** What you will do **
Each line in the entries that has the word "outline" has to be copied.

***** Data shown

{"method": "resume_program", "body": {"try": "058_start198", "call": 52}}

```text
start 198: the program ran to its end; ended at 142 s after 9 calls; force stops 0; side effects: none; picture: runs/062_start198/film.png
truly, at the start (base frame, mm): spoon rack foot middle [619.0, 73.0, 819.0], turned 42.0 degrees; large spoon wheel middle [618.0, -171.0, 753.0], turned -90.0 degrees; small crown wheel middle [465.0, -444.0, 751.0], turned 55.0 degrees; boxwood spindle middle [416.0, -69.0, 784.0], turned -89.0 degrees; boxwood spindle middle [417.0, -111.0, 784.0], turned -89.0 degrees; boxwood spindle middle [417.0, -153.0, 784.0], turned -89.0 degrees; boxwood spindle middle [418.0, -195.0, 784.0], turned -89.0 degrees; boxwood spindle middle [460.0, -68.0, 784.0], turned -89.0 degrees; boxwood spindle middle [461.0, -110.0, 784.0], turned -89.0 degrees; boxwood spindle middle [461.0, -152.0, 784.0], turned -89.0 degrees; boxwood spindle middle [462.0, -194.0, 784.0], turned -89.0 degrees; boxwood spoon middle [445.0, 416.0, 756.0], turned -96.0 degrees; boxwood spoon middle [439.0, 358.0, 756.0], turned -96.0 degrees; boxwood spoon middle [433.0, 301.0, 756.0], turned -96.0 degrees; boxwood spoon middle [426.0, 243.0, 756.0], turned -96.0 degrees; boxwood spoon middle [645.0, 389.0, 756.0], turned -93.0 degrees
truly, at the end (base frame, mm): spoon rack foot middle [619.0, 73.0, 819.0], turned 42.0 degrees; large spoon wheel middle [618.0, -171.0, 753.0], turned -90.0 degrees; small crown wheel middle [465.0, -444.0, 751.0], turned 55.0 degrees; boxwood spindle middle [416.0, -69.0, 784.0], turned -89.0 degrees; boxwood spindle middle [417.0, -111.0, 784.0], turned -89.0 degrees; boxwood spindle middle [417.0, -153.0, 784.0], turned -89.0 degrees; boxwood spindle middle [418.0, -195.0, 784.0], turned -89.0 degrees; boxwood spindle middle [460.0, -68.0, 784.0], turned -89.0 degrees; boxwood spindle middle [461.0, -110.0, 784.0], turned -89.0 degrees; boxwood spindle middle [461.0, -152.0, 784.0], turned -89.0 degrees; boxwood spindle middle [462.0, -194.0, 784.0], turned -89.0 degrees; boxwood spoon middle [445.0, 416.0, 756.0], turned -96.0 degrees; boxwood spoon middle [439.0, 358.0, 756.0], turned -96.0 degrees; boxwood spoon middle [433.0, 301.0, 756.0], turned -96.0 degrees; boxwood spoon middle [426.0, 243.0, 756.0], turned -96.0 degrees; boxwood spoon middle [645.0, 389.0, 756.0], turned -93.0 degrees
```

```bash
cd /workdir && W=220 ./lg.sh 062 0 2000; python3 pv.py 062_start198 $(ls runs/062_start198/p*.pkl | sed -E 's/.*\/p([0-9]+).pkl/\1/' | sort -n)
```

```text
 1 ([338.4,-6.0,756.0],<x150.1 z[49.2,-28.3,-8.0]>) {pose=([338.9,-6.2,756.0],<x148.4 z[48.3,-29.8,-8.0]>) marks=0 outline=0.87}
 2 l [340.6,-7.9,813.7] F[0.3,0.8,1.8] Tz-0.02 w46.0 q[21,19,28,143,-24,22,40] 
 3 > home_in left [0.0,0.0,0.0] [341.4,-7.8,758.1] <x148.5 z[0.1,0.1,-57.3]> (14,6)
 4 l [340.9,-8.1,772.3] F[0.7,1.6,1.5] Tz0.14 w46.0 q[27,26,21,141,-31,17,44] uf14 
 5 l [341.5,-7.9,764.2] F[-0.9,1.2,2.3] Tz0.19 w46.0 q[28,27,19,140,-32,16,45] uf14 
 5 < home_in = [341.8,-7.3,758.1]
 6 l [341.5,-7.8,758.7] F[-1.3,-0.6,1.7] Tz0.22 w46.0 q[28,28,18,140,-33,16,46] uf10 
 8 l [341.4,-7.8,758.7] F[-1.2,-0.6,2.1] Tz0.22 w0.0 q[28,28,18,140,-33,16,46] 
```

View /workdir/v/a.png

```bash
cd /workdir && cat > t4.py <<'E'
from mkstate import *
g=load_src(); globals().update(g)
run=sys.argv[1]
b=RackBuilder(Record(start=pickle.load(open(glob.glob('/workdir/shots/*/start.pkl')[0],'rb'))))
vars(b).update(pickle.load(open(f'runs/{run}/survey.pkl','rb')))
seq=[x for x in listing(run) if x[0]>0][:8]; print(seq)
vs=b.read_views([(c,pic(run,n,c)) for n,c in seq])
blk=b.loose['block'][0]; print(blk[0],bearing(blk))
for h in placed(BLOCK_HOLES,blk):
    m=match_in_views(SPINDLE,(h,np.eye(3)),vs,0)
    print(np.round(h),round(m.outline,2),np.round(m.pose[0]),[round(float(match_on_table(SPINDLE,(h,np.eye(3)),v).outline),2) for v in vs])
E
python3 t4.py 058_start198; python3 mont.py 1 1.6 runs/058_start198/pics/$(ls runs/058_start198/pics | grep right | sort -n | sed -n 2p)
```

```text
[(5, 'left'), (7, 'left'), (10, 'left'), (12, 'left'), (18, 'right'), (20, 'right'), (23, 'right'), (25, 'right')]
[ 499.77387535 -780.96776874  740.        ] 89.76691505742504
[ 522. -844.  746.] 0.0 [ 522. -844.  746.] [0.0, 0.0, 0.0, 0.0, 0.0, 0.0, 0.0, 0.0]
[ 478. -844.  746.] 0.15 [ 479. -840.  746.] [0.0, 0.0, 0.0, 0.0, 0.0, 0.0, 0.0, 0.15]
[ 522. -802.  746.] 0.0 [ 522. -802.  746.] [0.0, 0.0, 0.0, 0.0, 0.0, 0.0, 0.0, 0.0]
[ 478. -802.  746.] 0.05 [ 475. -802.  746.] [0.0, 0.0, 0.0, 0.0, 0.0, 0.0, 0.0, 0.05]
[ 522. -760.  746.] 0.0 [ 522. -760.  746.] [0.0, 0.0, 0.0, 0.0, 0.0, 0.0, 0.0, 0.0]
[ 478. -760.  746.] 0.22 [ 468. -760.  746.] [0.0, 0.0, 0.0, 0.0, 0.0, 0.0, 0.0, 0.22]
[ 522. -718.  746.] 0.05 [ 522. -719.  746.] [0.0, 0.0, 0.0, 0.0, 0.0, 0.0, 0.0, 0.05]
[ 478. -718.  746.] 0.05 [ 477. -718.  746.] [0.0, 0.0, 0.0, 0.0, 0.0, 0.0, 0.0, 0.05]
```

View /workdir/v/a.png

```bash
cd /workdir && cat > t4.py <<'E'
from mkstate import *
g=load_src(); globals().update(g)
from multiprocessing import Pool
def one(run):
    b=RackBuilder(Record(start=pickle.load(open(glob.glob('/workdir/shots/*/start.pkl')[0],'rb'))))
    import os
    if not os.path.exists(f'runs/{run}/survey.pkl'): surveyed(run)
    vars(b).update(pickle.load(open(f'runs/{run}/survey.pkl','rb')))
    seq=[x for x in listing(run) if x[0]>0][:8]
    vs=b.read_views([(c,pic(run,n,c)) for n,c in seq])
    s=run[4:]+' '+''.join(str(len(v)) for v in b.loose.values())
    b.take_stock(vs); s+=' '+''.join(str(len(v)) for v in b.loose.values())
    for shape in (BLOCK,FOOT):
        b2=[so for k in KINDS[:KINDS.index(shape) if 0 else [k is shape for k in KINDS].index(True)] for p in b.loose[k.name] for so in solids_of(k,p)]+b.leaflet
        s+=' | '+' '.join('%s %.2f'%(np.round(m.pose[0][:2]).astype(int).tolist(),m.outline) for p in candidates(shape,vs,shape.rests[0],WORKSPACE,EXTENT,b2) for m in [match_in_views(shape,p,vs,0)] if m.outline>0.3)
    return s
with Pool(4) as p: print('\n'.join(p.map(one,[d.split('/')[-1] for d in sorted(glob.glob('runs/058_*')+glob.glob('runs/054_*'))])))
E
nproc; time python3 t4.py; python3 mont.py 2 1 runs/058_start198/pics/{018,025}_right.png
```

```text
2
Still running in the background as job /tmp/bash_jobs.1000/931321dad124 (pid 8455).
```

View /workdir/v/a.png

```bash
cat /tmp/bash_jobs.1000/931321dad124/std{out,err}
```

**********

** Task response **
 1 ([338.4,-6.0,756.0],<x150.1 z[49.2,-28.3,-8.0]>) {pose=([338.9,-6.2,756.0],<x148.4 z[48.3,-29.8,-8.0]>) marks=0 outline=0.87}
    print(np.round(h),round(m.outline,2),np.round(m.pose[0]),[round(float(match_on_table(SPINDLE,(h,np.eye(3)),v).outline),2) for v in vs])
        s+=' | '+' '.join('%s %.2f'%(np.round(m.pose[0][:2]).astype(int).tolist(),m.outline) for p in candidates(shape,vs,shape.rests[0],WORKSPACE,EXTENT,b2) for m in [match_in_views(shape,p,vs,0)] if m.outline>0.3)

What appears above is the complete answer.